Kenanga Research & Investment

Malaysia 1Q18 GDP - Growth slows to 5.4%, downside risk ahead

kiasutrader
Publish date: Fri, 18 May 2018, 10:10 AM

OVERVIEW

  • Growth moderates. GDP growth moderated to 5.4% YoY in 1Q18 from 5.9% in 4Q17, below both consensus and our forecast of 5.6% and 5.7% respectively. On QoQ, it fell by 4.2% after it expanded by 3.1% in 4Q17. Meanwhile, seasonally adjusted 1Q18 GDP expanded by 1.4% QoQ, higher compared to 4Q17’s 1.0%.
  • Domestic demand slows. Domestic demand growth moderated further in 1Q18 to 4.1% YoY (4Q17: 6.2%), contributing 3.8 percentage points (ppt) to headline GDP growth compared to 5.7 ppt in 4Q17. This is mainly due to a growth contraction 0.1% YoY in public spending in 1Q18 after an expansion of 3.4% in 4Q17. The consumption part of government spending slowed sharply to just 0.4% from 4Q17’s 6.8% while its investment side fell by 1.0% (4Q17: -1.4%). Unlike previous periods closer to or during an election year, it reflected restrained government spending.

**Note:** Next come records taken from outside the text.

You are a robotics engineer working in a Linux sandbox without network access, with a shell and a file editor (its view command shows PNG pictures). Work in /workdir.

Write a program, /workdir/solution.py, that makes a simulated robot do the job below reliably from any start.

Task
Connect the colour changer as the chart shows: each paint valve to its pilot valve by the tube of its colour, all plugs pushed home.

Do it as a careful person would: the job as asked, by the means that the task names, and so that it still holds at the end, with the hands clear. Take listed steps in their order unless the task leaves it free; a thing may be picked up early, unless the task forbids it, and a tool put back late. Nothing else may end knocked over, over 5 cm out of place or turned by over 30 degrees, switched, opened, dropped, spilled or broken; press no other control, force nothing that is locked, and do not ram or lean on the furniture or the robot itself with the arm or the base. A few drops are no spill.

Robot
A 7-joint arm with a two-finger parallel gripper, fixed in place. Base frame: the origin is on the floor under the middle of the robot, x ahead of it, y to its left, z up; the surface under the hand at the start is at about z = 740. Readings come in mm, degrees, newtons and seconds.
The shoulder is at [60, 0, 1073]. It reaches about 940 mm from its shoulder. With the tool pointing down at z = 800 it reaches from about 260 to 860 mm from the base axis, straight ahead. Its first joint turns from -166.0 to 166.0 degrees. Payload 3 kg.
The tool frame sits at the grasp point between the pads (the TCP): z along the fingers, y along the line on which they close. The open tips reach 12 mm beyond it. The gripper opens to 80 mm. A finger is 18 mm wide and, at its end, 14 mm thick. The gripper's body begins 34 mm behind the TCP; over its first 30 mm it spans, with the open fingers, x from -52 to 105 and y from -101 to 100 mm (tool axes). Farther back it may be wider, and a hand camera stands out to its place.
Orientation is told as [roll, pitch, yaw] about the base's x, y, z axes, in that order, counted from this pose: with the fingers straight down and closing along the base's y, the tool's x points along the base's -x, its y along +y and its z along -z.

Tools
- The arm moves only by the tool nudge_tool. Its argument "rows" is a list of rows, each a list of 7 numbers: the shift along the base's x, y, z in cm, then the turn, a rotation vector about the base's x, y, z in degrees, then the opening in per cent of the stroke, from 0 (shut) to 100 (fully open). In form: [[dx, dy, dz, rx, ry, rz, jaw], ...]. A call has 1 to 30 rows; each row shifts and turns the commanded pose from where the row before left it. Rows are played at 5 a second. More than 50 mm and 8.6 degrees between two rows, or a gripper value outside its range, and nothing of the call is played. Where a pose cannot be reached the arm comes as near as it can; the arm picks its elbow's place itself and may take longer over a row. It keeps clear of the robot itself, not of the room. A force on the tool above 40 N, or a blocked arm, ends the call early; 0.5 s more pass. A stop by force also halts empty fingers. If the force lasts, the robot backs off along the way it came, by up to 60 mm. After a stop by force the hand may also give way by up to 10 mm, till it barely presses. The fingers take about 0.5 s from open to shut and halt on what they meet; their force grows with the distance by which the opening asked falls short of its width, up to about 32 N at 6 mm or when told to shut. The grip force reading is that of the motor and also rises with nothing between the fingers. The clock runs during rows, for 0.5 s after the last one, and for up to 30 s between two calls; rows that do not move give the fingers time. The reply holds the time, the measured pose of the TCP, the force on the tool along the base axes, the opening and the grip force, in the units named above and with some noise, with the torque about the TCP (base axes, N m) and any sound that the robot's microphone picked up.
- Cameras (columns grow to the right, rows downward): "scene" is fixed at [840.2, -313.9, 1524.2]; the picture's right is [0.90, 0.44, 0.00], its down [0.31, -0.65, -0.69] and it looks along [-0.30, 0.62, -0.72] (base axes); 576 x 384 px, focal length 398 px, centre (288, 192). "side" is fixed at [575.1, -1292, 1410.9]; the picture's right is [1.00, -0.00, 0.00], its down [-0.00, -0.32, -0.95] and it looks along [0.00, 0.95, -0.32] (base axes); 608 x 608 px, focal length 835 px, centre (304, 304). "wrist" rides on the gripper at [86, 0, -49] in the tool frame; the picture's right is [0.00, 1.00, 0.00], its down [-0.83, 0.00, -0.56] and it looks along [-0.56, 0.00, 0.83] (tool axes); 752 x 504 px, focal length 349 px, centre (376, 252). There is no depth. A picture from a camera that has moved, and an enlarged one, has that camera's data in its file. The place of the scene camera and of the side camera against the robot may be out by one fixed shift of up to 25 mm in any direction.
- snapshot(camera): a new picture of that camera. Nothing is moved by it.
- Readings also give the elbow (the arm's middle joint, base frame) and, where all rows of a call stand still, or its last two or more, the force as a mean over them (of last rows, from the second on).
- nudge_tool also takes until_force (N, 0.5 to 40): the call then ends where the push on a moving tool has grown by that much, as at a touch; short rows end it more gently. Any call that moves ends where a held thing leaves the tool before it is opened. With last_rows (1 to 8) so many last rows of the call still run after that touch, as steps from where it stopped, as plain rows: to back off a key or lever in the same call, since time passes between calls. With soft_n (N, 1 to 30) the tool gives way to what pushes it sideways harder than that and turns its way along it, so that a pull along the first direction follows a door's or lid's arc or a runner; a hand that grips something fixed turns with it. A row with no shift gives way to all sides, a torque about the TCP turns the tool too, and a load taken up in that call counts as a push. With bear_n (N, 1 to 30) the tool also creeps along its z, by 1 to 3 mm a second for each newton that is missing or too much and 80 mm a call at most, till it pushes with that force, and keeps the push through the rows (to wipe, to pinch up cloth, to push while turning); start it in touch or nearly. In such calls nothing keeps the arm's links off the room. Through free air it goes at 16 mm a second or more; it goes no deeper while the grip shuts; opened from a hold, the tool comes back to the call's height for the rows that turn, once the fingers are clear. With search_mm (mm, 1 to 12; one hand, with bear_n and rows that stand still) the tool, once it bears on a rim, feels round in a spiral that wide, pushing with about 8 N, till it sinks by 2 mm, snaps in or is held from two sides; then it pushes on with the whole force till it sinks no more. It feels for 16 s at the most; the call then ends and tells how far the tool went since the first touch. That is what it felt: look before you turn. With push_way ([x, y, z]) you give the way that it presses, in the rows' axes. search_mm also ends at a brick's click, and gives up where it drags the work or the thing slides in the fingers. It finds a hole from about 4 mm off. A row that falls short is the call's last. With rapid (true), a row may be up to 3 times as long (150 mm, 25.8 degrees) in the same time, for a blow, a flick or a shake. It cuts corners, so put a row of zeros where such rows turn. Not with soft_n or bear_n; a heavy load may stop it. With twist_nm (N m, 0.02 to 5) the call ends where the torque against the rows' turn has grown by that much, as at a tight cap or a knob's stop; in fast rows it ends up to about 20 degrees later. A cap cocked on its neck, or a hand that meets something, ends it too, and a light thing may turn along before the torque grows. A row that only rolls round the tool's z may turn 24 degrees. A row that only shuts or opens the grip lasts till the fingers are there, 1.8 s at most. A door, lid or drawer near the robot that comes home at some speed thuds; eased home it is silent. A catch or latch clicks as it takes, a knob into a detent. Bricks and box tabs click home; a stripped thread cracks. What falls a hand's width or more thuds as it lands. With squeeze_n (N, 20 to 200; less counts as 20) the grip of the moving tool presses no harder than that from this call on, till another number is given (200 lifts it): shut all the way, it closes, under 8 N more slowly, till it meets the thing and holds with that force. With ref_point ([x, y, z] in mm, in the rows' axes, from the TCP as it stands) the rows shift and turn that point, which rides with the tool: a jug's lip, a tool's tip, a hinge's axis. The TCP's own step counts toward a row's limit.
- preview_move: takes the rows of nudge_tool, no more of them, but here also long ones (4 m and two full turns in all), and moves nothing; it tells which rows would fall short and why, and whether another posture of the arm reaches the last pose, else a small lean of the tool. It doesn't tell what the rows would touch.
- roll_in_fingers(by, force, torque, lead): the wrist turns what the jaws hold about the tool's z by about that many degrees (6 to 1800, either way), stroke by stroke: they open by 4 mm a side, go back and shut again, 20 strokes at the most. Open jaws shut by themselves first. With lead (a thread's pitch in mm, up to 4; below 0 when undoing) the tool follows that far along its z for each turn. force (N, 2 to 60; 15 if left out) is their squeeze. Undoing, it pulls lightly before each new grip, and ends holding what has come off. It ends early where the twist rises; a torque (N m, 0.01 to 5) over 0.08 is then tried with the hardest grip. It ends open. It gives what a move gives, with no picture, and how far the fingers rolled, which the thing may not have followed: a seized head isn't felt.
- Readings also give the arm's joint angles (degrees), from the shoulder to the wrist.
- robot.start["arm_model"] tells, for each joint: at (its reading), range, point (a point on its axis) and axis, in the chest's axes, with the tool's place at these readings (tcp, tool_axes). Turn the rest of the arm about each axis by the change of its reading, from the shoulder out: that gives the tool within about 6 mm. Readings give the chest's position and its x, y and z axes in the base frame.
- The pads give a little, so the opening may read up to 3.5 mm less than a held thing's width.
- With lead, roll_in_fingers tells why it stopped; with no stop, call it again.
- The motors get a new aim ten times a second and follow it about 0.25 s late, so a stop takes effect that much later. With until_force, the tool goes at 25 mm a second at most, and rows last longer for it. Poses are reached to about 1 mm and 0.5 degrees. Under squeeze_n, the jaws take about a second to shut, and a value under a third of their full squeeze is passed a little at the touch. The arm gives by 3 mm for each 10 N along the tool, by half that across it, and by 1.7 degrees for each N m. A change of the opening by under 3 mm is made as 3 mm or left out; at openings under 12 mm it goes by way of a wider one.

Fixed investment also contributed to the slower domestic demand, it moderated sharply to 0.1% YoY from 4.3% in 4Q17. Main support to domestic demand came from private consumption, growing 6.9% YoY in 1Q18, slightly lower than 7.0% in 4Q17. Meanwhile, net exports contributed a larger 4.0 ppts to GDP growth (4Q17: 0.2 ppt), the highest since 1Q10, as import growth contracted by 2.0% (4Q17: +7.3%), despite the moderation in export growth to 3.7% from 6.7% in 4Q17.
  • Sector wise broadly lower. With the exception of the services sector, growth is slower on the supply side. The services sector growth expanded to 6.5% in 1Q18 from 6.2% in 4Q17 attributable to expansion in wholesale trade, government services, finance, and communication. The agriculture sector was the biggest loser as its YoY growth slowed sharply to 2.8% in 1Q18 from 10.7% in 4Q17 due to unfavourable rubber and palm oil production as well as base effect. Surprisingly, construction growth slowed to 4.9%, the slowest since 2Q11 despite ongoing major infrastructure projects and supposedly higher development spending ahead of the election. Meanwhile, manufacturing was expectedly lower and within our estimate of 5.3% (4Q17: 5.5%) reflecting the deteriorating global PMI condition and moderating exports’ growth.
  • Downside risk ahead. As the change in government will likely put a damper on private investment due to policy uncertainty and disrupt public spending we see downside risks to our GDP forecast going forward. The only upside to growth could possibly be derive from higher private consumption following the government’s decision to scrap the Goods and Services Tax (setting its rate at zero on 1 June) and take its time to implement the sales and services tax. External factors may also weigh on growth mainly the expectation that exports would continue to slow on the back of the slowing global demand for consumer electronics especially mobile devices. Hence, we revise our 2018 GDP forecast to 5.1% in 2018 from 5.5% (2017: 5.9%). Nonetheless, there could be offsetting factors if the government takes an aggressive approach to review major infrastructure projects. It then can prioritise or strategically delay projects that have high import content as it did in the 1990s. Less import could help boost net exports and support GDP growth.
  • Monetary policy to remain accommodative. Although the central bank has left interest rates unchanged since it raised the overnight policy rate (OPR) in January, the outlook for monetary policy may have turned considerably uncertain following the change in government. The biggest risk to the monetary policy outlook is that a post-election sharp decline in investment would exacerbate an economic slowdown. This may prompt BNM to loosen its monetary policy and cut interest rates. For now we are maintaining our view that the OPR will remain on hold until the end of the year.